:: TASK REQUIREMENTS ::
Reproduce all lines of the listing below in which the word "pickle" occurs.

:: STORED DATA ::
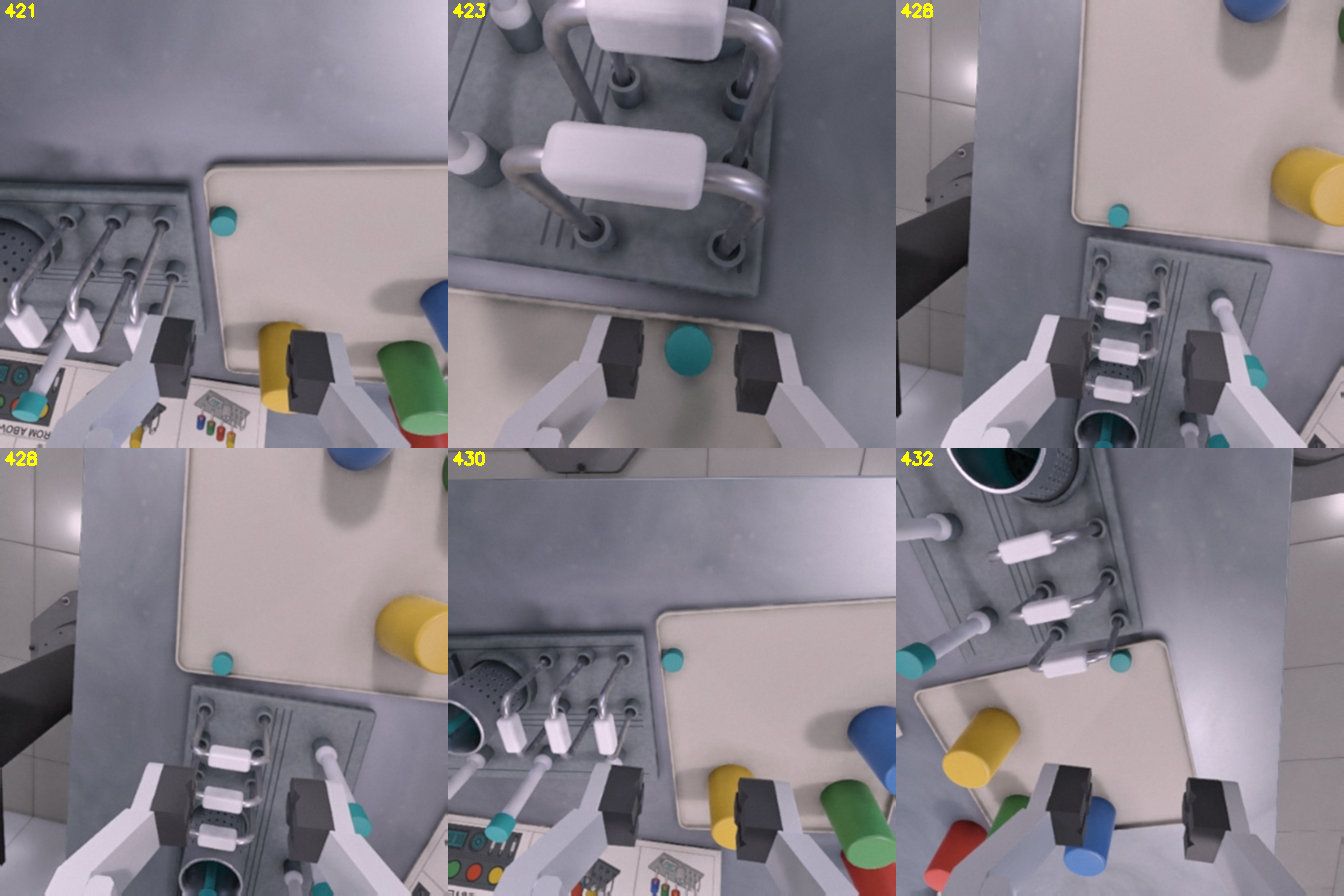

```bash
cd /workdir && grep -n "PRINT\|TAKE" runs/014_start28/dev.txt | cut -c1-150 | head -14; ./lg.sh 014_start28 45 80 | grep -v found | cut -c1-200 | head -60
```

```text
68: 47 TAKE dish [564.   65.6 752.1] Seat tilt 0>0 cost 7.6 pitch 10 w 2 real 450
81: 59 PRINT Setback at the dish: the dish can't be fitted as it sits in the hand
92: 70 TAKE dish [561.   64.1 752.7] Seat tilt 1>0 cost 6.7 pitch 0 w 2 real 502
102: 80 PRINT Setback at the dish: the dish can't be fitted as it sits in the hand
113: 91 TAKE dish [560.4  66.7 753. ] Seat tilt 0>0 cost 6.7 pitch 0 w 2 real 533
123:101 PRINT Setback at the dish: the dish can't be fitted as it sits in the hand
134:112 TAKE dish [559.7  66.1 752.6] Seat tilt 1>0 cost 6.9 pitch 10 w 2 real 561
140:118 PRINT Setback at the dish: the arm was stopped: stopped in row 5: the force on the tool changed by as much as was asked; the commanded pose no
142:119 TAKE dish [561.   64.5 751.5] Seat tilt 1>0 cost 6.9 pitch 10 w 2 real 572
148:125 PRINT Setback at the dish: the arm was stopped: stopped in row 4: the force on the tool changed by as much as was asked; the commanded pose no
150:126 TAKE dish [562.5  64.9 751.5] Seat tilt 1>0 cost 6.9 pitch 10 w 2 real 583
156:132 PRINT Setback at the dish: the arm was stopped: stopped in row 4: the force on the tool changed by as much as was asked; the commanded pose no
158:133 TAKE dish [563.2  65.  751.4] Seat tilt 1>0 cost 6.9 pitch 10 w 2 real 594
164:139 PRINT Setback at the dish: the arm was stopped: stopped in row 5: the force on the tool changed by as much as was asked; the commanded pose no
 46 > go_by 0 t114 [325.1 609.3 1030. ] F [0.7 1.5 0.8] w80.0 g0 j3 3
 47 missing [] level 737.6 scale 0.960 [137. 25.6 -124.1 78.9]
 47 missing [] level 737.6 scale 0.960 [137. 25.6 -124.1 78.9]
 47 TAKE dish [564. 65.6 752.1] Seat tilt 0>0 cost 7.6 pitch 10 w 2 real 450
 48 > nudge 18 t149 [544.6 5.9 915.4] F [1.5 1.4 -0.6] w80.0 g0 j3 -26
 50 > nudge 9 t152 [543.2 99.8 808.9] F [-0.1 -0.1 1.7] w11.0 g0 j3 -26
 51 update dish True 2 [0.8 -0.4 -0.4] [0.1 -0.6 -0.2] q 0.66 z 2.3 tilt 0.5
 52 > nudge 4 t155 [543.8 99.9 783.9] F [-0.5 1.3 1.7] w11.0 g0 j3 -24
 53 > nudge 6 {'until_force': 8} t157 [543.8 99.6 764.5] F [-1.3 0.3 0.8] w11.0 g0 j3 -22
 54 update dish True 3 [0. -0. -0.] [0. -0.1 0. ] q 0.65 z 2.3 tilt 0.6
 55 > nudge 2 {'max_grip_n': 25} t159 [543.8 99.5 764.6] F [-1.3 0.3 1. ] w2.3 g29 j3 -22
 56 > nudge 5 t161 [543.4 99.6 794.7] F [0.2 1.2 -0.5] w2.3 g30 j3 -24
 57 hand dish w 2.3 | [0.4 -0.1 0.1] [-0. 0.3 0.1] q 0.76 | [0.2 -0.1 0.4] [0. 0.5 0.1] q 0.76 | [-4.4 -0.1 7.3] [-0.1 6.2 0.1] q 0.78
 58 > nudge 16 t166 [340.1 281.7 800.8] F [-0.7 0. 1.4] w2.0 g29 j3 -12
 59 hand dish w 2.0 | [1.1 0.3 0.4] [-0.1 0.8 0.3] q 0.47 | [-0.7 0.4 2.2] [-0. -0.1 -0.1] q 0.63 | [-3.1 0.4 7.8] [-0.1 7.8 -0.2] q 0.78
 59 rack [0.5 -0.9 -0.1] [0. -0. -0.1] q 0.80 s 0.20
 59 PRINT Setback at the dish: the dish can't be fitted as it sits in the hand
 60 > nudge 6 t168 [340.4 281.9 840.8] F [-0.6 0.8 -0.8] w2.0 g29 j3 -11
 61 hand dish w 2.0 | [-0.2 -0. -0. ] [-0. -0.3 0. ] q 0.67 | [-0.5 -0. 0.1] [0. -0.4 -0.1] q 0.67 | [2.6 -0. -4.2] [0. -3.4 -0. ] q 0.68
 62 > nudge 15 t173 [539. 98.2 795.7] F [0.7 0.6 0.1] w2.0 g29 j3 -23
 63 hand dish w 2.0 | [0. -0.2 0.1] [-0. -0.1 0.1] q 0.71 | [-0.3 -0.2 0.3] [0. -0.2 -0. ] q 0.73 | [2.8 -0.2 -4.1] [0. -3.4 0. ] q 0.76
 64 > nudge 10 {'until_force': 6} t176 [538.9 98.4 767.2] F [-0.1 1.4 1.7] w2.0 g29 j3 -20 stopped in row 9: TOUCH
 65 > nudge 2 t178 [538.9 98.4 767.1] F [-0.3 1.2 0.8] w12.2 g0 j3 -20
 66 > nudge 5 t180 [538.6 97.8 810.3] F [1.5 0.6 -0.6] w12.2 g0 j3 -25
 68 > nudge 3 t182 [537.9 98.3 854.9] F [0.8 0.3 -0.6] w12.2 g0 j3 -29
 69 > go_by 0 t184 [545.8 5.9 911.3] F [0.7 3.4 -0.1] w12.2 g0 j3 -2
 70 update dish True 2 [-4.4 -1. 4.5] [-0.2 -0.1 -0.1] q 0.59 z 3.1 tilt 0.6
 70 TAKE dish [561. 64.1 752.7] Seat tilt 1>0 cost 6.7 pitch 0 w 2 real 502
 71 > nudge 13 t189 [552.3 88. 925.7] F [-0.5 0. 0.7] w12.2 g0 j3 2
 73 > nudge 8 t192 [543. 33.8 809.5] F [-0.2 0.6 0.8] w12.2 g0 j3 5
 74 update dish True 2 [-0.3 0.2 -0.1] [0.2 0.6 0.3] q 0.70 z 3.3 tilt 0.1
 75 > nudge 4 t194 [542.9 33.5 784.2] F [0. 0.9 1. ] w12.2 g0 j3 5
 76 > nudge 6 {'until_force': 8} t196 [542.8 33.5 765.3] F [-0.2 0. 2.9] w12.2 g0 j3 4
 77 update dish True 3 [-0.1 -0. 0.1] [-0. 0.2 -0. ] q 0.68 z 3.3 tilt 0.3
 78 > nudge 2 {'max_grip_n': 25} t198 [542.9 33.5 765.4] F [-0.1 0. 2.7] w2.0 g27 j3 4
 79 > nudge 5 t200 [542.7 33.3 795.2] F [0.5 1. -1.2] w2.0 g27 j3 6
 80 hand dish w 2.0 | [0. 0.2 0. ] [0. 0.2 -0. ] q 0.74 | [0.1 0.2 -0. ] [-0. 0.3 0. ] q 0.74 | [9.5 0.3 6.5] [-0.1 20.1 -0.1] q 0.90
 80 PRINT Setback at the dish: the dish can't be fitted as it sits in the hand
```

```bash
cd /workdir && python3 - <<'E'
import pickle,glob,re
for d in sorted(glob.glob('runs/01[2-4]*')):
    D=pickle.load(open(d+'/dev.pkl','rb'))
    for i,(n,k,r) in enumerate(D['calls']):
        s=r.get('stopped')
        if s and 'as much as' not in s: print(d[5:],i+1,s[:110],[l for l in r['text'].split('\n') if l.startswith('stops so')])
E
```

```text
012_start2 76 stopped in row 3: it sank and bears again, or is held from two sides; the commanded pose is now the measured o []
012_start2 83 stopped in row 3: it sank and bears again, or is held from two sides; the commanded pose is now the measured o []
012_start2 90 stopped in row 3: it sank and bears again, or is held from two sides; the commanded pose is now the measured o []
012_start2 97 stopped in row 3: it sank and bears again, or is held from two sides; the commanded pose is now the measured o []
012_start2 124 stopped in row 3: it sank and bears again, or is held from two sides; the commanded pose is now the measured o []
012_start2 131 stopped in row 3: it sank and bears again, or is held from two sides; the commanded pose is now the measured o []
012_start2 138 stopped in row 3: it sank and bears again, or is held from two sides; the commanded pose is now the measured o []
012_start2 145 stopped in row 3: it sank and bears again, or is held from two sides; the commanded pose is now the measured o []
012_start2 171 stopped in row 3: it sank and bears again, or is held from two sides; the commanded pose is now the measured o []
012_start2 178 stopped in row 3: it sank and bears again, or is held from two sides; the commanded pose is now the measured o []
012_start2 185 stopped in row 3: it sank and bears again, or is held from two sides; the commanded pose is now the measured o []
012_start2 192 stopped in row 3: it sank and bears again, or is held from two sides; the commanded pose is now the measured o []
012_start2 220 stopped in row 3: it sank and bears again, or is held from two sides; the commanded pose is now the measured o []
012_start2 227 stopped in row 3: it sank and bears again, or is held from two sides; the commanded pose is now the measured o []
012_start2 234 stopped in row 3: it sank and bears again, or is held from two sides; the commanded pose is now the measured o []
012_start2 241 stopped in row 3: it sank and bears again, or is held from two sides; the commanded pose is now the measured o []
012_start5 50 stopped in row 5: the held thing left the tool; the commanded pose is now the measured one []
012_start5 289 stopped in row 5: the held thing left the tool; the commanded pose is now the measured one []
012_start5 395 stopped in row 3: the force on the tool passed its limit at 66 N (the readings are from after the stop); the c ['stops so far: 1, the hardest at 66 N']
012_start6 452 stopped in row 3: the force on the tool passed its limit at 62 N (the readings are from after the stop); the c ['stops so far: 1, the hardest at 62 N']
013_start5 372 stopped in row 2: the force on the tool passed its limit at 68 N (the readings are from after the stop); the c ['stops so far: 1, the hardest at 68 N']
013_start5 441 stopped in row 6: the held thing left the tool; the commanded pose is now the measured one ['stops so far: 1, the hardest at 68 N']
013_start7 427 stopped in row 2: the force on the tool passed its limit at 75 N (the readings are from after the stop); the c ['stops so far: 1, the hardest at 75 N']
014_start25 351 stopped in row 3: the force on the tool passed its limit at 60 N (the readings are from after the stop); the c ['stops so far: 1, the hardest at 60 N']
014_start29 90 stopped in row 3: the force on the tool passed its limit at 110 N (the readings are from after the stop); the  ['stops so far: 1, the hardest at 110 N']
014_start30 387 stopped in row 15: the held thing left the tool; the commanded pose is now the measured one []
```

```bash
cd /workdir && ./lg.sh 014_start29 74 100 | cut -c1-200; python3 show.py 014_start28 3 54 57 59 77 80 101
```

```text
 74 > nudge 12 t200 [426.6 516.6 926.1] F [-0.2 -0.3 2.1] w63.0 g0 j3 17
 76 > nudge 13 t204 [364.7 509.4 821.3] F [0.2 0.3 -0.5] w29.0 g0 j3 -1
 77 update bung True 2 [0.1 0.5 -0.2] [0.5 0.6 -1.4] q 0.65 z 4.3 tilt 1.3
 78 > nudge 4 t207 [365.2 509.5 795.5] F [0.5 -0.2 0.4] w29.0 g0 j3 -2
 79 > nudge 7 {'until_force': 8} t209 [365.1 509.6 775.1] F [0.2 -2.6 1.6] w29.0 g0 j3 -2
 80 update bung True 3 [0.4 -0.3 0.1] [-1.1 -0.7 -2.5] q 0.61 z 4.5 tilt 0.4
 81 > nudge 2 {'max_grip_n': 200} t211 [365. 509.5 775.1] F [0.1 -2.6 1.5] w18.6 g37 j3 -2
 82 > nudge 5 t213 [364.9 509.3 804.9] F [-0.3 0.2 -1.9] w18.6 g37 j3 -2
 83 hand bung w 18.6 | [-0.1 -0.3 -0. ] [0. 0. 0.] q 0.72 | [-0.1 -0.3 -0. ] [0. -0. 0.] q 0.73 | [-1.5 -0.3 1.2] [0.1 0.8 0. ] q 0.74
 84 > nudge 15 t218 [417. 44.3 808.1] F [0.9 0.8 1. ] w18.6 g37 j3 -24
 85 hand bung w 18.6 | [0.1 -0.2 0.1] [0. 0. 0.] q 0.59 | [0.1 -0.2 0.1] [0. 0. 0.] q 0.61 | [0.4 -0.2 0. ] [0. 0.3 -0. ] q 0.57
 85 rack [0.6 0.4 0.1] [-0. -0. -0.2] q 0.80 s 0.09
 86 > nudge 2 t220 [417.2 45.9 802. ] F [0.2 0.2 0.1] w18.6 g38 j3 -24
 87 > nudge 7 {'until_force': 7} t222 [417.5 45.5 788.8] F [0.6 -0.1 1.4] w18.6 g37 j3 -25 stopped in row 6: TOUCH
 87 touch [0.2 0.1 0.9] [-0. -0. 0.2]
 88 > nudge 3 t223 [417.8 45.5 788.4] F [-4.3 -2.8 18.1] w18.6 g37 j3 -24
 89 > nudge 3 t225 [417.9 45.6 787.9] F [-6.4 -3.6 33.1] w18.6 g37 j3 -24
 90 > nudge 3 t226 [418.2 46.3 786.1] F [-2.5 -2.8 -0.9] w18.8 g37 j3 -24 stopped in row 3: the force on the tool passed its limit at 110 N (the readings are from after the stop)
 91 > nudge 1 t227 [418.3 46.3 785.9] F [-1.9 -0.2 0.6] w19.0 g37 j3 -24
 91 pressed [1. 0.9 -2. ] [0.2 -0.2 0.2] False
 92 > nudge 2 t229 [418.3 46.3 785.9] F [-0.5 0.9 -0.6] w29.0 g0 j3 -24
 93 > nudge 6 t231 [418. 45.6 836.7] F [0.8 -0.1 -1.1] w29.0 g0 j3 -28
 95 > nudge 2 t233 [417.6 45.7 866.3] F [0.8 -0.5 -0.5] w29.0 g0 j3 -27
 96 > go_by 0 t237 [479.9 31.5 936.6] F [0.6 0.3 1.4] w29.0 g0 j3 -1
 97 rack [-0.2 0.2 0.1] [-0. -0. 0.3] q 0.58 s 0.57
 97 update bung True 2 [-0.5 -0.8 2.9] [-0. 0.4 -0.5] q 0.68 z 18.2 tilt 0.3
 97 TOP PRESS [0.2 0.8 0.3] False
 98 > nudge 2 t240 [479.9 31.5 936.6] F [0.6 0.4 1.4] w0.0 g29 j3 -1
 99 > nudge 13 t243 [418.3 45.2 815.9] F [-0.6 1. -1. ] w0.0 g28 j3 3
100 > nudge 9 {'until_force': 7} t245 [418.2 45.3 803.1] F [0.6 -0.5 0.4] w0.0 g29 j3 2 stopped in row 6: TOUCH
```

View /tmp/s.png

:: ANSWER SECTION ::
import pickle,glob,re
    D=pickle.load(open(d+'/dev.pkl','rb'))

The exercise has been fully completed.